Opt out isn’t just bad for kids, though. It’s also a massive burden for teachers. Those in the Maryland district at the center of the Supreme Court case, for example, are required to create alternative assignments for the small number of students who must be removed from the classroom when certain topics are discussed. In fact, the district originally had an opt-out policy but removed it because it had become “unworkable.”
The power of unions

Weingarten said the number one thing teachers who want to stand up to Trump should do is join a union. The “associational rights” of labor unions, she said, “are really, really important.”
“It’s part of the reason why the far right hates us so much. A community is the number one way that we start fighting autocracy, fear, and apathy, and have some fun doing it.”
She said she strongly believes in the message in Martin Luther King Jr.’s book, Where Do We Go From Here: Chaos or Community. “The power of being together in a community that can then not only do mutual aid, but fight the forces of tyranny and fight for the kind of humanity and the kind of government and the kind of society we want,” she paraphrased. “That’s what teachers do every single day in classrooms, and that’s what we need to have them shielded by and embraced in community.”
Teachers who arm themselves with the support of a union, she said, feel more empowered to take to the streets for No Kings rallies, to do what feels right in the classroom, and to do the hard work of changing public opinion. And when they do it with a community behind them, the weight of it all doesn’t feel so crushing.

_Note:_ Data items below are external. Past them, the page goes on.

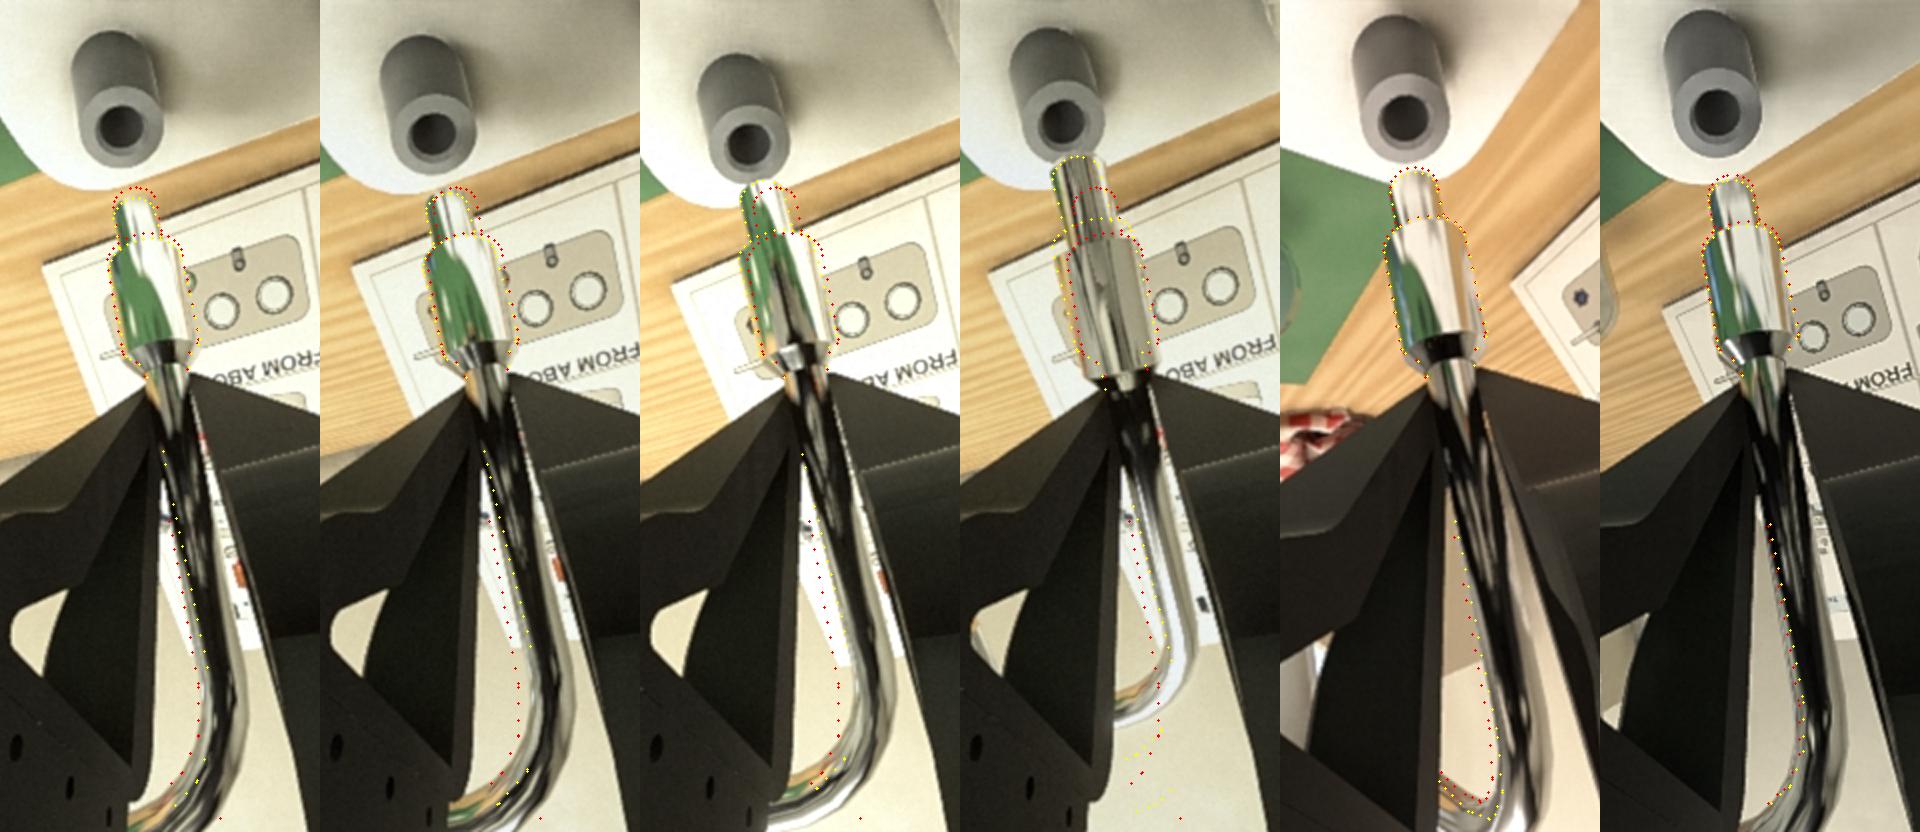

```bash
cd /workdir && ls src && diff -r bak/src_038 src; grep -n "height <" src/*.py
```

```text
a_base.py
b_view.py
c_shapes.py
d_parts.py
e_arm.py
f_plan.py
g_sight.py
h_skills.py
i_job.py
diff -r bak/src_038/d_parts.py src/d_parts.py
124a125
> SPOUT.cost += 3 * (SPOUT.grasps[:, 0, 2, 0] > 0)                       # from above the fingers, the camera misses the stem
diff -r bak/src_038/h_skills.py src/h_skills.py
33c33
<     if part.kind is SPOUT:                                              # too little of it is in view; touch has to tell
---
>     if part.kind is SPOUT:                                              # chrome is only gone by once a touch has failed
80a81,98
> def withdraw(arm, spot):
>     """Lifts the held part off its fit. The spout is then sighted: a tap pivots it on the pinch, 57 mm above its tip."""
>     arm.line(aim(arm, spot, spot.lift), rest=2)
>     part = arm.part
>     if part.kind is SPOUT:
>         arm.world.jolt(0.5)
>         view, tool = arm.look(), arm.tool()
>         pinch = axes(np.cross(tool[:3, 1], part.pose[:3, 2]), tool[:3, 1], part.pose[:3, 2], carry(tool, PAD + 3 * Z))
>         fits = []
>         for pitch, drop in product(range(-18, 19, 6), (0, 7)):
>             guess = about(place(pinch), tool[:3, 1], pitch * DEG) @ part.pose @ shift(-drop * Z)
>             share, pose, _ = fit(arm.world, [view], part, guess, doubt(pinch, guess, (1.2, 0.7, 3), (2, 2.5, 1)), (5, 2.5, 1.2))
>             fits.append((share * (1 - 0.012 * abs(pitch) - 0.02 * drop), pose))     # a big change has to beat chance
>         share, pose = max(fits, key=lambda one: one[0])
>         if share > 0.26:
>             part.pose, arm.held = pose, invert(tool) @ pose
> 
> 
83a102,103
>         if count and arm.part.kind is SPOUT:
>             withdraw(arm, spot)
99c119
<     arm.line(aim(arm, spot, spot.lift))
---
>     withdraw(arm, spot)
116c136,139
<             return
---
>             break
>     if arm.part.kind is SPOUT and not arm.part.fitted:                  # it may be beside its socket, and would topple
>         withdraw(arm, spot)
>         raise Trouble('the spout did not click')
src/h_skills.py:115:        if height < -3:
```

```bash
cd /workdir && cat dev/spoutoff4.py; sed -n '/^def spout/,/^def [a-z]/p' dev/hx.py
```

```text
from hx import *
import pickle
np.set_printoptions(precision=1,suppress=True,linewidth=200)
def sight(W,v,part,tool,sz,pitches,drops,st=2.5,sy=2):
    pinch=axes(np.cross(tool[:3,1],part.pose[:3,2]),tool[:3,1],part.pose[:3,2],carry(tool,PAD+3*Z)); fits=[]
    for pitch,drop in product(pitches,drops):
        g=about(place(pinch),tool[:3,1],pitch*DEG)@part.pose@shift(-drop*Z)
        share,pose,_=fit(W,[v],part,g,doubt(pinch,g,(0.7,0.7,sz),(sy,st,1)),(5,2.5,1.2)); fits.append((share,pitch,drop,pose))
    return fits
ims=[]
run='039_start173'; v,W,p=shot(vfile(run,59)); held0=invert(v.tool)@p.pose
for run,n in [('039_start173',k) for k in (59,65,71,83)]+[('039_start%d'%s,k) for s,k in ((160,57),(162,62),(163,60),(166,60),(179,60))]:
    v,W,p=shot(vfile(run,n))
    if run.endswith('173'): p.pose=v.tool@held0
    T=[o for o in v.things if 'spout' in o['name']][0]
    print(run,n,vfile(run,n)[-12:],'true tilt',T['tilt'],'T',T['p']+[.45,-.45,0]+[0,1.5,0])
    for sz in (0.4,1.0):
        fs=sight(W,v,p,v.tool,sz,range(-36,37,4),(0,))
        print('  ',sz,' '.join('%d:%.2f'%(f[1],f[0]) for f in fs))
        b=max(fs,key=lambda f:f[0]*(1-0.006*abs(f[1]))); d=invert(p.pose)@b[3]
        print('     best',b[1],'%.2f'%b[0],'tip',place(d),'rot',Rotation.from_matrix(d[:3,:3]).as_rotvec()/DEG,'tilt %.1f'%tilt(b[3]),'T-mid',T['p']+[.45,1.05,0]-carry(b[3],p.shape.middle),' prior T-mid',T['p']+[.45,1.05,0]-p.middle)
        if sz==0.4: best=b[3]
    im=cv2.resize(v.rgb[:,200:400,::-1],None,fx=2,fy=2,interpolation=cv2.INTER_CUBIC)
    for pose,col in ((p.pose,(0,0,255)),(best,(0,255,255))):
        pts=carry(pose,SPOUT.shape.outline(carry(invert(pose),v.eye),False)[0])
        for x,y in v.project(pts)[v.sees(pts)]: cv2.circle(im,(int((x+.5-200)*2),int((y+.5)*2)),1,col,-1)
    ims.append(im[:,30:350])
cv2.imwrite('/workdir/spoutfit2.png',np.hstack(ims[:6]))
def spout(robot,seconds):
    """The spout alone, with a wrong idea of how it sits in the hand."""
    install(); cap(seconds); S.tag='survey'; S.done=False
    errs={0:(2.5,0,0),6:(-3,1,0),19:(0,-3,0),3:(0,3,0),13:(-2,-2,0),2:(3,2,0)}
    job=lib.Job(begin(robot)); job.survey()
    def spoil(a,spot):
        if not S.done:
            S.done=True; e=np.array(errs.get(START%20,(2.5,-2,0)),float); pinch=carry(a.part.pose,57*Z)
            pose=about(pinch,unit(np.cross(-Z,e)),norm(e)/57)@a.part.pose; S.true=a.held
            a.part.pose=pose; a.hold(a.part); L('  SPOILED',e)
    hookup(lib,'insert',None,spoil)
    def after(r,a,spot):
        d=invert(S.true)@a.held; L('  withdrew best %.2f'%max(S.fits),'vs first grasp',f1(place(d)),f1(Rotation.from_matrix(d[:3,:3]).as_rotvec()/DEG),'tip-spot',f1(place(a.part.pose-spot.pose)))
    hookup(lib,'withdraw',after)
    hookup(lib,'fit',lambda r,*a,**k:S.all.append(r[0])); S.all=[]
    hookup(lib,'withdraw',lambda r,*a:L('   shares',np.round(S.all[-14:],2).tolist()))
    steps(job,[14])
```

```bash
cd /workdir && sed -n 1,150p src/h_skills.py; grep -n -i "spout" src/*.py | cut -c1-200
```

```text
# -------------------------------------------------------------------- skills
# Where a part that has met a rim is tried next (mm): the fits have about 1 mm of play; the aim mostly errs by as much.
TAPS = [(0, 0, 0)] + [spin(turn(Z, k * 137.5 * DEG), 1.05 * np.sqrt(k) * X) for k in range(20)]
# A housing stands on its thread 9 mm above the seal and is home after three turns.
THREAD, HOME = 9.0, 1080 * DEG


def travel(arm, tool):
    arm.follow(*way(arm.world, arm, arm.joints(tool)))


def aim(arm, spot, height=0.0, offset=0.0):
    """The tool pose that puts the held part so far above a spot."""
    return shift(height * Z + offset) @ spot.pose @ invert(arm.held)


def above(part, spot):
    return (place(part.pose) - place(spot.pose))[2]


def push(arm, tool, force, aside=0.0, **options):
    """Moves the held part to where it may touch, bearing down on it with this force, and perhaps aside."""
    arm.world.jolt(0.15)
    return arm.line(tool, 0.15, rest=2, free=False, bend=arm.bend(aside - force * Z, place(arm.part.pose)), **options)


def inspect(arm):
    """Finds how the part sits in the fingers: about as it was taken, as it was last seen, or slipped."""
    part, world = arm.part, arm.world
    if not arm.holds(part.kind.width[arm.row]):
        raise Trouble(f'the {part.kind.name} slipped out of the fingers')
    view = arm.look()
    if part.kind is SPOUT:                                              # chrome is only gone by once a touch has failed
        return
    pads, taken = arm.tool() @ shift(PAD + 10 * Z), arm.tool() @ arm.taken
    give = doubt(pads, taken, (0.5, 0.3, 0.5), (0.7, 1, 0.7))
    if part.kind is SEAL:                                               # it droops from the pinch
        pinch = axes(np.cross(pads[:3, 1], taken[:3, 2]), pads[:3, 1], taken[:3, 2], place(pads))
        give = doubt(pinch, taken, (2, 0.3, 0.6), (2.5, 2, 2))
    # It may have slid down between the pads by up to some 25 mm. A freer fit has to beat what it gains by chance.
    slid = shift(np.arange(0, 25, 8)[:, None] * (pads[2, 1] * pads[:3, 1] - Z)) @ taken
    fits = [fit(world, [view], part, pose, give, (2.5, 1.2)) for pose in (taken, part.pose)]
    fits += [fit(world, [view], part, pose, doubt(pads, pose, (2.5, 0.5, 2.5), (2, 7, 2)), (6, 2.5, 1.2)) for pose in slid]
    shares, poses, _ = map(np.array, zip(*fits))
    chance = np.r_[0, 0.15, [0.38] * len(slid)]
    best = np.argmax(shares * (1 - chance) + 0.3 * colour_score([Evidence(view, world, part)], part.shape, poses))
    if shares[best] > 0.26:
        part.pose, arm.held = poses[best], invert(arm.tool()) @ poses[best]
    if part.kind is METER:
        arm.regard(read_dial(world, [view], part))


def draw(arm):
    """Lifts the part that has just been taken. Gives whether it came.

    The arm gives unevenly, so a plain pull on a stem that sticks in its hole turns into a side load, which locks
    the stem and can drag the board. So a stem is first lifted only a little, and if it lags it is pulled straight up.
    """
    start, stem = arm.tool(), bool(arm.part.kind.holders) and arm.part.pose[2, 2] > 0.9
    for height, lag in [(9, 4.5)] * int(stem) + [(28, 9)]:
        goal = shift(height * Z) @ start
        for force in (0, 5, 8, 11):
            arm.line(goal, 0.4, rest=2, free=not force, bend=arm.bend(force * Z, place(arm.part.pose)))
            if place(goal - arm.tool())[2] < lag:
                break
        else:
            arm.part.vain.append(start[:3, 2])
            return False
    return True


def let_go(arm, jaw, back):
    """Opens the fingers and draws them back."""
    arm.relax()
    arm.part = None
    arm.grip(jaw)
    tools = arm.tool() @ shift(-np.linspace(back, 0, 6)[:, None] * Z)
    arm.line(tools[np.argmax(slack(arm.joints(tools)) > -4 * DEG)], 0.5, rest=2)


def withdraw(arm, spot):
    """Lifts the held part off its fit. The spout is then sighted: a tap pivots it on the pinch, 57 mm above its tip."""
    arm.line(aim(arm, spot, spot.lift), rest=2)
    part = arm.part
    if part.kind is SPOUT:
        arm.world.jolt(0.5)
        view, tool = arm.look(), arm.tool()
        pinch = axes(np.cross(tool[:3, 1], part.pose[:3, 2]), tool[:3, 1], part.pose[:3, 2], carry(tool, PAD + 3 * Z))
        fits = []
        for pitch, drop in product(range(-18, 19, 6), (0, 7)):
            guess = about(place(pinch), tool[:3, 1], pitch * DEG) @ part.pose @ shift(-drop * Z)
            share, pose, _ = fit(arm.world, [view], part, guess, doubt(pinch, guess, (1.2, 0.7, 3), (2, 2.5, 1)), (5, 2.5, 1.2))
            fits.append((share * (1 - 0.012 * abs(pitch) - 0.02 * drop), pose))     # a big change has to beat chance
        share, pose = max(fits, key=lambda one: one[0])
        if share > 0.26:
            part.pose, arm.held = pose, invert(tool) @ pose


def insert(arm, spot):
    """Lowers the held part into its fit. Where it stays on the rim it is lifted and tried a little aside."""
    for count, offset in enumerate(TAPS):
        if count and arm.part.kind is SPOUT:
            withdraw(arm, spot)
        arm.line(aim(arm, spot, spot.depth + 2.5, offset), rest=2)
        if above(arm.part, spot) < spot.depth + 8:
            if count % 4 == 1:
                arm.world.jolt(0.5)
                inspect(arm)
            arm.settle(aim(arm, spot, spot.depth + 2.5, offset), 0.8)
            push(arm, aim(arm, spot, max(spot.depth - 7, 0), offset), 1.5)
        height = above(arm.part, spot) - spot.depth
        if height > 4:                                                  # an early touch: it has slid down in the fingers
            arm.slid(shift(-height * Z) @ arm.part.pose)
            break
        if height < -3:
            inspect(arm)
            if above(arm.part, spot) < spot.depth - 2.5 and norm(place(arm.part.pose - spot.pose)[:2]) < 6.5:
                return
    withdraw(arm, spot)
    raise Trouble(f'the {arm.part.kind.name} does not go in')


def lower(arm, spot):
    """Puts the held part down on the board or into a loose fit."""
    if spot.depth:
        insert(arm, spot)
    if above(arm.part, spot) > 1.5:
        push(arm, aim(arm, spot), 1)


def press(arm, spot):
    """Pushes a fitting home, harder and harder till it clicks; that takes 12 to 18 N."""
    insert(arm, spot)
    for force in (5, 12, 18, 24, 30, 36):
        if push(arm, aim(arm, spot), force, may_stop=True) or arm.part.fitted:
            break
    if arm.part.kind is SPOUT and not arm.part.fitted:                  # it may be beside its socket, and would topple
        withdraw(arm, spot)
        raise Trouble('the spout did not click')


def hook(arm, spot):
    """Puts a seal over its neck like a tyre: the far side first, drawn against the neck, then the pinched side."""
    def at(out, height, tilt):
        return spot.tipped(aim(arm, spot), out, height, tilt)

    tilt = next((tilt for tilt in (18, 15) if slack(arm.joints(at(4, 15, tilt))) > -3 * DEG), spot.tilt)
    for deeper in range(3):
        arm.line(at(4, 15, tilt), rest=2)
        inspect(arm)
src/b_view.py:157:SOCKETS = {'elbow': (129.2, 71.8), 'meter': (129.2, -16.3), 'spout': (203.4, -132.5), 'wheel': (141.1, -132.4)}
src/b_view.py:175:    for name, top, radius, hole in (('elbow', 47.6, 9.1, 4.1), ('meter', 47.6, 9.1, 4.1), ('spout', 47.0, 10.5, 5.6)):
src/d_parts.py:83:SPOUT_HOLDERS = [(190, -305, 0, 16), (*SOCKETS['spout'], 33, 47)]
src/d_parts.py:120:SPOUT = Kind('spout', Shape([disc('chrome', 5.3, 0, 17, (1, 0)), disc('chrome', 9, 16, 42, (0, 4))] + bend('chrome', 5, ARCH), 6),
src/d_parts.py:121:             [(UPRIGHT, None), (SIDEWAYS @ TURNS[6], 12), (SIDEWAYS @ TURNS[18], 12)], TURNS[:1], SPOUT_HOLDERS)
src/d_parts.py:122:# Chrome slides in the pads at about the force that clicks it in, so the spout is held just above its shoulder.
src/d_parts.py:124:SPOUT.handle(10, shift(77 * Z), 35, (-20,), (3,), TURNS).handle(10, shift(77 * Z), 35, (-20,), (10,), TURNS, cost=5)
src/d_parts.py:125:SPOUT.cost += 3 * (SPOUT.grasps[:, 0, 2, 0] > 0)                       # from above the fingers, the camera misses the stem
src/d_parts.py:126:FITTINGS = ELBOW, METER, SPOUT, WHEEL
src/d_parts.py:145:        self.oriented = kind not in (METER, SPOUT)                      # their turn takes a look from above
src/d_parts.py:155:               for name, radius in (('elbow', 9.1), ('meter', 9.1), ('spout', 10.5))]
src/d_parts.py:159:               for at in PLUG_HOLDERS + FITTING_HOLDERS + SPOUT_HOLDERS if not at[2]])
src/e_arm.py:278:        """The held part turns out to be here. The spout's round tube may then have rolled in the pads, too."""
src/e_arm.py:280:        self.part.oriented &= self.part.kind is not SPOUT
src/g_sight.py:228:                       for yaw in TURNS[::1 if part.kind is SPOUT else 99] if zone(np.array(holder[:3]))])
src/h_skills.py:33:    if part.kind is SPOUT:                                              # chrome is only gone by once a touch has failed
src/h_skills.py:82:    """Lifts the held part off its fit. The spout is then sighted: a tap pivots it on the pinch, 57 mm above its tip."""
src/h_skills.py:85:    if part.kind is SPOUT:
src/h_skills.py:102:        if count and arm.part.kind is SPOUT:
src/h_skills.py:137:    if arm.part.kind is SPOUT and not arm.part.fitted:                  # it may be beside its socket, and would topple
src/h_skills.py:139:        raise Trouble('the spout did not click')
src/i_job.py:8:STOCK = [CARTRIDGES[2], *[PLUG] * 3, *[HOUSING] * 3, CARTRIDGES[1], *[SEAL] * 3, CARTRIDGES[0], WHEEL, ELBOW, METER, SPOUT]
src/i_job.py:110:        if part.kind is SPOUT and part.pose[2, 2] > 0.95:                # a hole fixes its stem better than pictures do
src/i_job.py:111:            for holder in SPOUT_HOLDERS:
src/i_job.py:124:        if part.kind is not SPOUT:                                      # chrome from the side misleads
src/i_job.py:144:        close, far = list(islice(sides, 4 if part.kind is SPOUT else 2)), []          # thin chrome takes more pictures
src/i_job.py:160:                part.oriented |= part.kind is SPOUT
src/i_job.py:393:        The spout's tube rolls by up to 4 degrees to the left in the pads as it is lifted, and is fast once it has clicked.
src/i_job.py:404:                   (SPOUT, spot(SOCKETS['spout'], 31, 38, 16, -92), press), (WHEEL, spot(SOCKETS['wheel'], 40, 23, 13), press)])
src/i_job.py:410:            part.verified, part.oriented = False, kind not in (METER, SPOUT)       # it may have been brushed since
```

In its quest to protect both students and teachers, AFT has also been behind critical wins against the Trump administration, including its recent victory against the administration’s attempt to punish schools for having DEI programs. And in an October deal, the administration agreed to resume student debt relief for millions, which it had paused.
“None of us can do everything,” Weingarten said. “But we can all do something.”
A common enemy

Weingarten identified the fight against big tech as a possible uniting factor between the left and the right. “All of a sudden, we have a common enemy,” she said.
“What I’m hearing is that Moms for Liberty and people who support Moms for Liberty are rooting us on to actually limit screen time… It’s not a surprise to me.”
And Weingarten is ready to collaborate.
“My view is you expand the tent as much as you can. At the end of the day, regardless of who I am, our job when it comes to public education is to strengthen it and to make sure we prepare all kids for their lives… But now what’s happened is that the screens are so ever-present, they are taking attention away from schooling, and because the screens are so ever-present at home… You’re seeing MAHA moms and folks who have been historically with the Moms for Liberty movement and conservative moms, as well as liberal moms, basically saying, ‘Wait a second, this is taking our control away.’”
The internet, she said, is where parents really have no power. Kids can get around parental controls, and it’s impossible to know what they’re doing in their bedrooms at three o’clock in the morning. So all this time spent fighting over how to keep kids safe in the physical space becomes moot if they’re unprotected in the virtual one.
Weingarten sees potential for this fight to alleviate some of the tensions between the sides. “Does that mean people in Moms for Liberty are going to like the lesbian labor leader of the AFT?” she asked. “No. But sometimes, if you work together on anything, if you can have a shared experience on anything, that starts opening up the respect and human dignity… and that is how we won marriage equality.”